Notion serves as my knowledge layer. Meeting notes, project documentation, personal reference material, draft articles—it all lives in Notion. The AI capabilities have made this more useful. I can ask questions across my workspace and get answers that pull from multiple pages and databases. When Notion connects to my Google Drive and Slack, those answers incorporate even more context.
The AI writing assistance has matured considerably. I use it for first drafts, for rewriting dense text, and for summarizing long documents. The ability to @mention existing pages as context means the AI writes in a style consistent with my other work.

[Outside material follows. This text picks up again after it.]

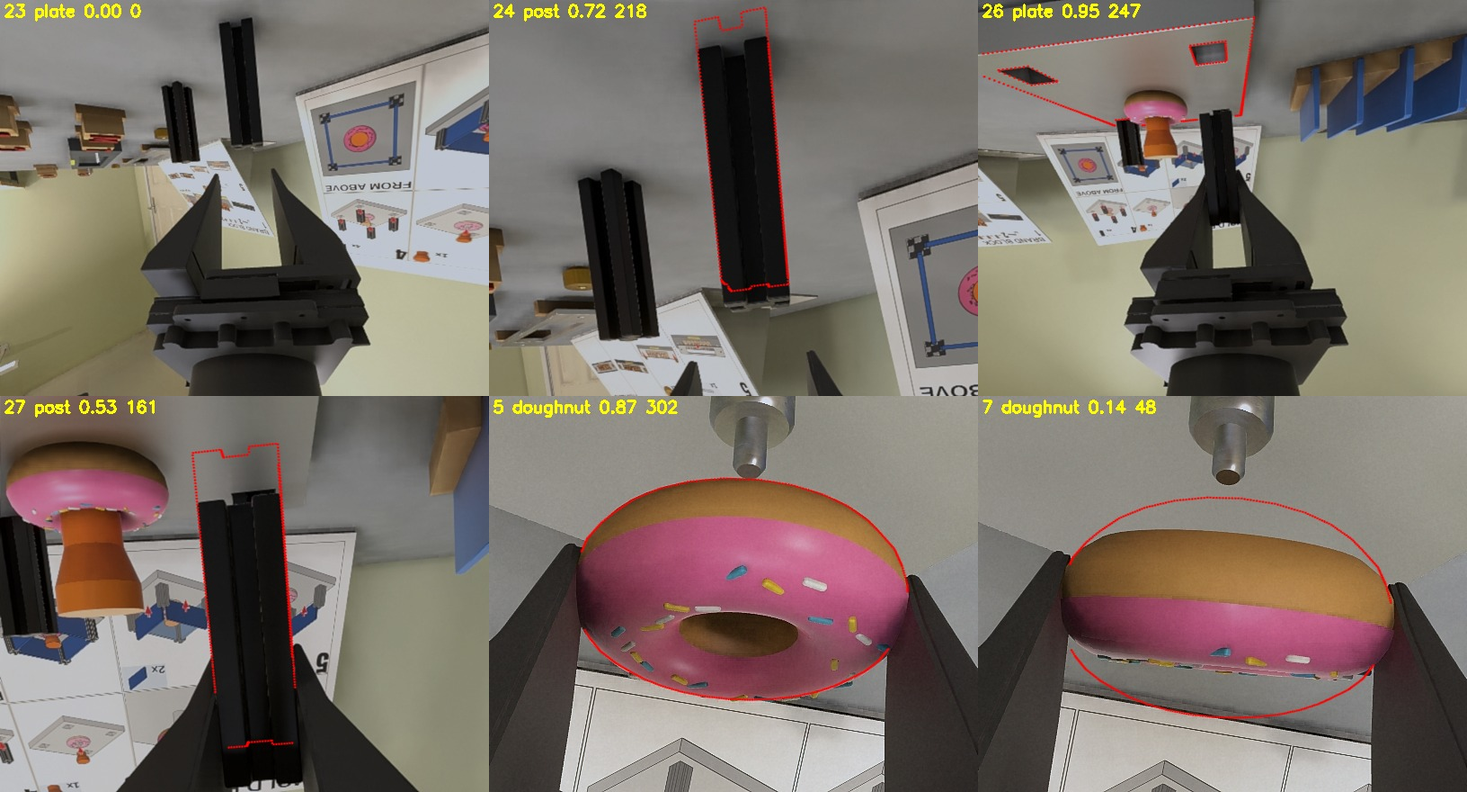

Where Notion falls short: The AI features now require Business or Enterprise plans. This is a meaningful pricing change that's pushed some users to alternatives. The offline mode, while finally available, still feels like an afterthought compared to native apps.
Slack remains my primary work communication tool, and the AI layer on top has become genuinely useful.
Channel recaps summarize conversations I missed—essential when returning from focus time or time off. Thread summaries help me quickly understand long discussions without reading every message. Huddle transcription captures meeting notes automatically.
The third-party AI integrations extend this further. Having Claude, Perplexity, and other AI tools available directly in Slack means I can get quick answers without context-switching. When someone shares a Notion link, I get an AI summary inline.
Where Slack falls short: The AI add-on pricing has shifted around, and the feature availability varies by plan in ways that aren't always clear. The AI-generated summaries occasionally miss nuance in ways that matter. I trust them for orientation, not for detail.
Despite this stack of tools, there are real gaps.
Seamless handoffs: Moving context between tools remains manual. When I'm researching in Perplexity, reasoning in Claude, and implementing in Cursor, I'm constantly copying and pasting. Each tool understands its own context deeply but knows nothing about what happened in the other tools.
Reliable autonomy: Every tool I've described requires supervision. The "agents will do everything" vision isn't reality yet. When I let tools work autonomously, I get outputs that look correct but contain subtle errors. This isn't a complaint—I'd rather have tools that require supervision than autonomous tools that fail invisibly. But it's a gap.
Consistent memory: Some tools remember, some don't. The ones that remember sometimes forget things I wish they'd kept and keep things I'd rather they forgot. There's no unified memory layer across my stack.
Cost transparency: I pay for Claude, ChatGPT, Cursor, Warp, Notion, and others. The subscriptions add up. Worse, usage-based pricing for API features makes costs unpredictable. I'd love a single dashboard that showed me what I'm paying and what I'm getting.
Here's what I want to be honest about: this stack is amazing and frustrating in equal measure.
On my best days, I'm genuinely more capable than I was a year ago. I can research topics faster, think through problems more thoroughly, write code more confidently, and capture ideas more reliably. The tools don't make me smarter, but they let me leverage what intelligence I have more effectively.
On my worst days, I spend time fighting with tools that should work but don't. I get confidently wrong answers that waste my time. I watch tokens burn on failed attempts. I manually copy context between applications that should share it automatically.
Both experiences are true. Both are daily occurrences.
If you're building your own stack, my advice is simple: start with one tool, use it until you understand its limits, then add the next. Don't try to adopt everything at once. And maintain healthy skepticism—these tools are good but not magic.
In the next articles in this series, I'll dive deeper into specific layers of the stack. How I actually use Claude for complex reasoning. The workflow that makes Cursor productive rather than problematic. The voice capture patterns that turned SuperWhisper from novelty to necessity.
But that's the overview. This is what I actually use, every day. Not aspirational—functional. Not perfect—useful.